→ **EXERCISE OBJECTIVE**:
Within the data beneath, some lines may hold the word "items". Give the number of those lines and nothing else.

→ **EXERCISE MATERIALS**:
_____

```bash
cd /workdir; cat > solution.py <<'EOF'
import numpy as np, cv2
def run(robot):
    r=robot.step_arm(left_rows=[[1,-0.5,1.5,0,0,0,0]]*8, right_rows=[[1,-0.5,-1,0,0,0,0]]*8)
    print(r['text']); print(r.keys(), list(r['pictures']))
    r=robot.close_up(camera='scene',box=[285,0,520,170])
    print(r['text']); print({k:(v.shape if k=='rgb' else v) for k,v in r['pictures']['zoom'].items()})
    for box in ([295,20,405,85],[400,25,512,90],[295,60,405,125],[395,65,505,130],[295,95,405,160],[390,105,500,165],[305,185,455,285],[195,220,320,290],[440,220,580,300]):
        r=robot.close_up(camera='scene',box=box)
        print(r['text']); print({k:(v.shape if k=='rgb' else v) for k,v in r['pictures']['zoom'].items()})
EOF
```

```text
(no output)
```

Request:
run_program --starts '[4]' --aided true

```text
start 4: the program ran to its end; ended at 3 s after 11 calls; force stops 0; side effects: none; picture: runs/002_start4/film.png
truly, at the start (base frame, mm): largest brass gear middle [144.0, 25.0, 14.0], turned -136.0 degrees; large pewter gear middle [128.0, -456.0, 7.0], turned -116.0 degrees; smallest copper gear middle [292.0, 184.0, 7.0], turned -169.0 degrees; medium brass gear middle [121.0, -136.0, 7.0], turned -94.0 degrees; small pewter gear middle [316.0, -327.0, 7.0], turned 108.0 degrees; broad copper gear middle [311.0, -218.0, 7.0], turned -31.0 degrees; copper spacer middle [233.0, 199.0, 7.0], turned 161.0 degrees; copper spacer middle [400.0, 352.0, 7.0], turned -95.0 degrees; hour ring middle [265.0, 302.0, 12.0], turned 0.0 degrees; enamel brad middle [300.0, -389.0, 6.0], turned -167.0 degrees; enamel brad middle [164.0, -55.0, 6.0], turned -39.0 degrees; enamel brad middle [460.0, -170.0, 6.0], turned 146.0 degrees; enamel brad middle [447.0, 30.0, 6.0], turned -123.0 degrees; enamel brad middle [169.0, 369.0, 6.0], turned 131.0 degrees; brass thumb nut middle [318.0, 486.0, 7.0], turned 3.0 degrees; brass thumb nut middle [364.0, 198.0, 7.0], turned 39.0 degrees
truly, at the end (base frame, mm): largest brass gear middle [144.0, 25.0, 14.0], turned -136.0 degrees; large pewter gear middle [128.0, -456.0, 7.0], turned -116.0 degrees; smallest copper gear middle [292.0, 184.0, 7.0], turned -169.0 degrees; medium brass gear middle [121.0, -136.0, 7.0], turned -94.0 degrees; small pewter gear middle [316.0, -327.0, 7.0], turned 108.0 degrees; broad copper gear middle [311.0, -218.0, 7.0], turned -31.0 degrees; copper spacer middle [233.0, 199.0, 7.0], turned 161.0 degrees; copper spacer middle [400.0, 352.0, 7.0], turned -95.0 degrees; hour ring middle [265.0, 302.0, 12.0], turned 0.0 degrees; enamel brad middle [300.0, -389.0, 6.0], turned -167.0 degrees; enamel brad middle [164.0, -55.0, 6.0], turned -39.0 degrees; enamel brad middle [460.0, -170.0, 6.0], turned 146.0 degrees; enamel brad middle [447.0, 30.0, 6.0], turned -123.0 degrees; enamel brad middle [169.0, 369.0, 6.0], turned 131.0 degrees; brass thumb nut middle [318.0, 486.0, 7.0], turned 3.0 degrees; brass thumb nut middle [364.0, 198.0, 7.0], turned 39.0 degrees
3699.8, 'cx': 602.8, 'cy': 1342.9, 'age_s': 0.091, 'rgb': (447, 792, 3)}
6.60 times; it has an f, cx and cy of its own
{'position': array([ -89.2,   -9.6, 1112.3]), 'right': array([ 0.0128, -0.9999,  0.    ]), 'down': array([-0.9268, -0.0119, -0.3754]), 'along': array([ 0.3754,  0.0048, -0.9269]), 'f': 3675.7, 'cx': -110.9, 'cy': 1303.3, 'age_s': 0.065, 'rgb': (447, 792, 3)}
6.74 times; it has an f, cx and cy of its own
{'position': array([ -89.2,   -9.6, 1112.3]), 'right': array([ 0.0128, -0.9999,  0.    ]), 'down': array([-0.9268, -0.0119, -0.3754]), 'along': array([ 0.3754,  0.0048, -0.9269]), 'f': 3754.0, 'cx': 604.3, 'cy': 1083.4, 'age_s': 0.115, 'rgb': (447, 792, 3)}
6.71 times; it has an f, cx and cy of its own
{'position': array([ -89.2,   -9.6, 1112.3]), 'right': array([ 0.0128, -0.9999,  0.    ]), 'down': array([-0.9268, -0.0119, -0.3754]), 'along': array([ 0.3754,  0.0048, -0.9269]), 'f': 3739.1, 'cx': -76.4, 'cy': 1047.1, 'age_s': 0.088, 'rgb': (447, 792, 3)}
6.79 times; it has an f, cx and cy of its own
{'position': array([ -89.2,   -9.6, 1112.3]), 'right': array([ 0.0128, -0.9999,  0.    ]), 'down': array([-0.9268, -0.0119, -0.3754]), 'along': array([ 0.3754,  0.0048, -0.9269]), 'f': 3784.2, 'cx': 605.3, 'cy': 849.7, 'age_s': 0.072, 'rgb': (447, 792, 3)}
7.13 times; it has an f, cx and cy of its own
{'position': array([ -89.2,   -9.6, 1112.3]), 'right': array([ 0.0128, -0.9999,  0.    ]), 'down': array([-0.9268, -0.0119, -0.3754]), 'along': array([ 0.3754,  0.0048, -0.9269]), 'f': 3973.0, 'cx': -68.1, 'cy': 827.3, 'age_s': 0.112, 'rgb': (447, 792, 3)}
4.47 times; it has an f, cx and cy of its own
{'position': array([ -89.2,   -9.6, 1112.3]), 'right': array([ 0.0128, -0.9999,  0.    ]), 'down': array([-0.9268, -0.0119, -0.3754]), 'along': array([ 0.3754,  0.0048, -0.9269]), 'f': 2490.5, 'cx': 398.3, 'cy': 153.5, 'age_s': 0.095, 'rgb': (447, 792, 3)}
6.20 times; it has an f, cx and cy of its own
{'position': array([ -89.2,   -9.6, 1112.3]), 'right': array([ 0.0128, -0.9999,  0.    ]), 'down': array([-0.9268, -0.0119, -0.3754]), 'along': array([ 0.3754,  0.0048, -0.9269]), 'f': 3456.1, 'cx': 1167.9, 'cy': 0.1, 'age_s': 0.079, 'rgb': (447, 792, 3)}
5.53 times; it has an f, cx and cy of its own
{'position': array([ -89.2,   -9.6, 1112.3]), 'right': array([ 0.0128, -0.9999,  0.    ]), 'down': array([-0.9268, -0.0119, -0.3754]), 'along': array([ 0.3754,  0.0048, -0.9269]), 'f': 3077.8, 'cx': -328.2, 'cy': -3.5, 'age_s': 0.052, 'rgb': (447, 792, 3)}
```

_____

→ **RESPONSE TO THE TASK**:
2